Households’ high share of safe assets should not be surprising given the spate of bad economic developments over the past five years: the Great Recession, the euro-zone crisis, concerns about a China slowdown, the debt-ceiling dispute of 2011, and the more recent fiscal-cliff talks. The immediate effect of these developments was to create uncertainty about future economic growth and raise the demand for money-like assets. This elevated broad money demand not only has kept interest rates low, but also has prevented a robust recovery from taking hold.
While this absolves the Fed of direct responsibility for the low-interest-rate environment, it does not absolve it for its indirect influence. Through its control of the monetary base, the Fed can shape expectations of the future path of current-dollar or nominal spending. Thus, for every spike in broad money demand, the Fed could have responded in a systematic manner to prevent the spike from depressing both spending and interest rates. In other words, the Fed could have adopted a monetary-policy rule that would have committed it to maintaining stable growth of total-dollar spending no matter what happened to money demand. A promise from the Fed to do “whatever it takes” to maintain stable nominal-spending growth would have done much by itself to prevent the money-demand spikes from emerging at all.

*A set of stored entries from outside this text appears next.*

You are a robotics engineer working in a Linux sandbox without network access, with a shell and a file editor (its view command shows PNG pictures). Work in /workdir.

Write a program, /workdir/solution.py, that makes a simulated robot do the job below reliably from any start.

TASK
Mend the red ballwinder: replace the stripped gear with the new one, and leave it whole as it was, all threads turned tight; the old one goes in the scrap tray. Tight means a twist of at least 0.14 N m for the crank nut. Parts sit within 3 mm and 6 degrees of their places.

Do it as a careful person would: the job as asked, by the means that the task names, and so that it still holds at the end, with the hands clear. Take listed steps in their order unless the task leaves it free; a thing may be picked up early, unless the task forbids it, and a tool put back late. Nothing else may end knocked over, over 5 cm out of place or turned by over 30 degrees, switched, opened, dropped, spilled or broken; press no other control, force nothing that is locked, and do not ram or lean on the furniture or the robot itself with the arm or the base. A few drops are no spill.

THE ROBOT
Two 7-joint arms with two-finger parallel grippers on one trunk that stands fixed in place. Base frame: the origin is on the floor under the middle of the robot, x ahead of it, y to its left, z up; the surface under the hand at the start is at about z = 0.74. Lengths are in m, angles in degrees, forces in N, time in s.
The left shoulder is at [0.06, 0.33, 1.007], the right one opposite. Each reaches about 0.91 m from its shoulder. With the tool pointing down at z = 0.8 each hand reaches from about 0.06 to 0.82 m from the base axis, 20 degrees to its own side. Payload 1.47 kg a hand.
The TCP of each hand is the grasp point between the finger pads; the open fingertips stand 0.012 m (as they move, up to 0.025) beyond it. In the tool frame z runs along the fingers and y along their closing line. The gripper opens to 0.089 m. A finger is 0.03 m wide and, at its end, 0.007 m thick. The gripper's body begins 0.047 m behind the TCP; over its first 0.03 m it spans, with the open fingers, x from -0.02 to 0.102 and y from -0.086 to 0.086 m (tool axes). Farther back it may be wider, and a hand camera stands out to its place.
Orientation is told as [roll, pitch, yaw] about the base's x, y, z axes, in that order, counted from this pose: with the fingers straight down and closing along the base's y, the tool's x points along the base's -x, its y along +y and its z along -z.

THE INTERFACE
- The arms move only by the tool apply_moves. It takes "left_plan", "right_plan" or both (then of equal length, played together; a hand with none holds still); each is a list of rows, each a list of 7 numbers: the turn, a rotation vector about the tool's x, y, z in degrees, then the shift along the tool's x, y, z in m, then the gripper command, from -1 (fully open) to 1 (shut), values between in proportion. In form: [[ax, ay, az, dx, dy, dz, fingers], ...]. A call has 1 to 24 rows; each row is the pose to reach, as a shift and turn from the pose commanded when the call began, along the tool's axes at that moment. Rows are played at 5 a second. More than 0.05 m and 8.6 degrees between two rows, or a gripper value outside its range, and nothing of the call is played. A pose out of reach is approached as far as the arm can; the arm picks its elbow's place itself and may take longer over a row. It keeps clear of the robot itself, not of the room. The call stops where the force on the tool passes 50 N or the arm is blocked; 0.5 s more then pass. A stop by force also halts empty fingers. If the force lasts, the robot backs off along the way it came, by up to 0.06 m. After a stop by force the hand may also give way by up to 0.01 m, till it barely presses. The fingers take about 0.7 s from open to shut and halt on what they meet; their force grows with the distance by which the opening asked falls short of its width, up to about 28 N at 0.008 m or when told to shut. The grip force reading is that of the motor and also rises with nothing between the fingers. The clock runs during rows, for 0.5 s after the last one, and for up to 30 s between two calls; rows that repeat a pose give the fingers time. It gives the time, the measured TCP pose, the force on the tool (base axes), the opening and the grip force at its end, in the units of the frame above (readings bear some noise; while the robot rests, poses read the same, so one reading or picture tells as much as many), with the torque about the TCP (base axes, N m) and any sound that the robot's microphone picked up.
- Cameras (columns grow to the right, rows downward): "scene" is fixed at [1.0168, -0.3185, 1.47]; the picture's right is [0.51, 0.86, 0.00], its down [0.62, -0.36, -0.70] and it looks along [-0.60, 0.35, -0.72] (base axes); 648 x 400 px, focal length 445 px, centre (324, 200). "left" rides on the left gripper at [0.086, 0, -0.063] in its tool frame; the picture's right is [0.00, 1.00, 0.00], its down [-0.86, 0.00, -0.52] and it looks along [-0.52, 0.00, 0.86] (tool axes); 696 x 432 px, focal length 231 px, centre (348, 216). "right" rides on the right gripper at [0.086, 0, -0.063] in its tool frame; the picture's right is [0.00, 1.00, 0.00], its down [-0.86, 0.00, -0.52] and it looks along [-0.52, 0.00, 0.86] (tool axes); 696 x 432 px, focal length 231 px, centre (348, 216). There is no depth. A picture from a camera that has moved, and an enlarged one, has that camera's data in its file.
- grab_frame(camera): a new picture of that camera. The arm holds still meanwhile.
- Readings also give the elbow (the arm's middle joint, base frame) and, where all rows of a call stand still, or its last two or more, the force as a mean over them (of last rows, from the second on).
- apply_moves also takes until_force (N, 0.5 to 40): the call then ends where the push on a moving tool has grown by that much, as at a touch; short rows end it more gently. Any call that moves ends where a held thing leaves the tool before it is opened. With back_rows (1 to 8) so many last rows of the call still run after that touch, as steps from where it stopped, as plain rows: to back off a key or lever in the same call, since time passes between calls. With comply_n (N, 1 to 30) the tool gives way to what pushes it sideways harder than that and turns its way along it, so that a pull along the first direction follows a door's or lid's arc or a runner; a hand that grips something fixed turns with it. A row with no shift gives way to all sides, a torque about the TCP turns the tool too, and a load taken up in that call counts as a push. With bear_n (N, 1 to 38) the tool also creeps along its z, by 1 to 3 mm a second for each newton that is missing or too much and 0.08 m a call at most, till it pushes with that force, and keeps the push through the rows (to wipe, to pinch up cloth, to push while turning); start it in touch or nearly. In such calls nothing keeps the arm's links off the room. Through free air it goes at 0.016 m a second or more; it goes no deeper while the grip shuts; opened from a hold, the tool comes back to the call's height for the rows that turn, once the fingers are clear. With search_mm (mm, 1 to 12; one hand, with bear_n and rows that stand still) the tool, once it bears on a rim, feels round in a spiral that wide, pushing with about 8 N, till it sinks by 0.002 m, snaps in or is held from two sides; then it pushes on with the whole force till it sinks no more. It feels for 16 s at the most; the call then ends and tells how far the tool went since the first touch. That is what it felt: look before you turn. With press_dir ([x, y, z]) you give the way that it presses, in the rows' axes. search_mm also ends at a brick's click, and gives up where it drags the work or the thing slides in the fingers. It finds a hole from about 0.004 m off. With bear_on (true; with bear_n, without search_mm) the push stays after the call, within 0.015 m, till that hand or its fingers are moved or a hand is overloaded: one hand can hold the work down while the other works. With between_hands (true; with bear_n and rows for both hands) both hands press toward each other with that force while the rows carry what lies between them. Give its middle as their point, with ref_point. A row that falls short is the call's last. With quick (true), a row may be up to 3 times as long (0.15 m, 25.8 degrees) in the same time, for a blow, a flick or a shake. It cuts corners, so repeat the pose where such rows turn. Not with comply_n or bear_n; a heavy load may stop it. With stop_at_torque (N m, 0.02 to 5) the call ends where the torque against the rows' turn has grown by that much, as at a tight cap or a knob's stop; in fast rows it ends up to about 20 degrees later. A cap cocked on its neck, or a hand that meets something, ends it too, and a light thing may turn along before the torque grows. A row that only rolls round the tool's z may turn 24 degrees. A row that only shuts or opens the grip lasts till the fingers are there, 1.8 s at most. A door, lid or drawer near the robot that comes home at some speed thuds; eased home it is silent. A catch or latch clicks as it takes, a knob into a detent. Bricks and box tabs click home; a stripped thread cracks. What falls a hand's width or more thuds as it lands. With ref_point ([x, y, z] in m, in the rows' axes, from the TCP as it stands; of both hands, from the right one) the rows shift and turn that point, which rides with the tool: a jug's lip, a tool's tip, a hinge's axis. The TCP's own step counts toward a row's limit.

Why hold a greater number of safe, liquid assets if you believe the Fed will keep the dollar value of the economy stable?

Simplifying, the two opposing views implicit in David's discussion are: 1. The Fed bough a lot of Treasury debt, thus keeping their prices high and yields low; 2. There was an independent rise in the demand for money, motivated by expectations of slow growth and by increased risk, and the Fed failed to counter expectations of depressed nominal spending.

I admit that I have not articulated a full-fledged response to David's views, but here hare a few thoughts:

1. The Fed's balances of Treasury debt do not matter for the determination of interest rates as much as the marginal purchases of treasuries, and the announcement of (possible, not even actual) future purchases.

2. Risk perceptions and risk aversion probably played a big part in the surge of money demand in 2008-09. The Fed did step in to assuage the markets. Although the Fed did fall short of targeting nominal spending, it is not clear to me how NGDP targeting would have been more effective than the policies that the Fed actually followed in regards to mitigating the rise in risk perception and risk aversion.

3. The Fed's policies in 2008-11 did probably suffer from the "pessimism problem," and it was not until 2012 when they got around it by targeting the unemployment rate. And it might have been better if they figured that out sooner. But can the Fed, really, steer the real economy one way or another, by buying more treasuries? Why would it make any difference if the Fed targeted NGDP instead of targeting the unemployment rate? In my opinion, the announcement of an intention to keep interest rates low for a long period of time had an effect on the prices of financial assets, but it made a difference on the real economy mostly by removing some uncertainty and instilling a bit of confidence. Having an objective, well-defined target was important, but the choice of target (NGDP, unemployment, employment creation, output growth, what have you) was secondary.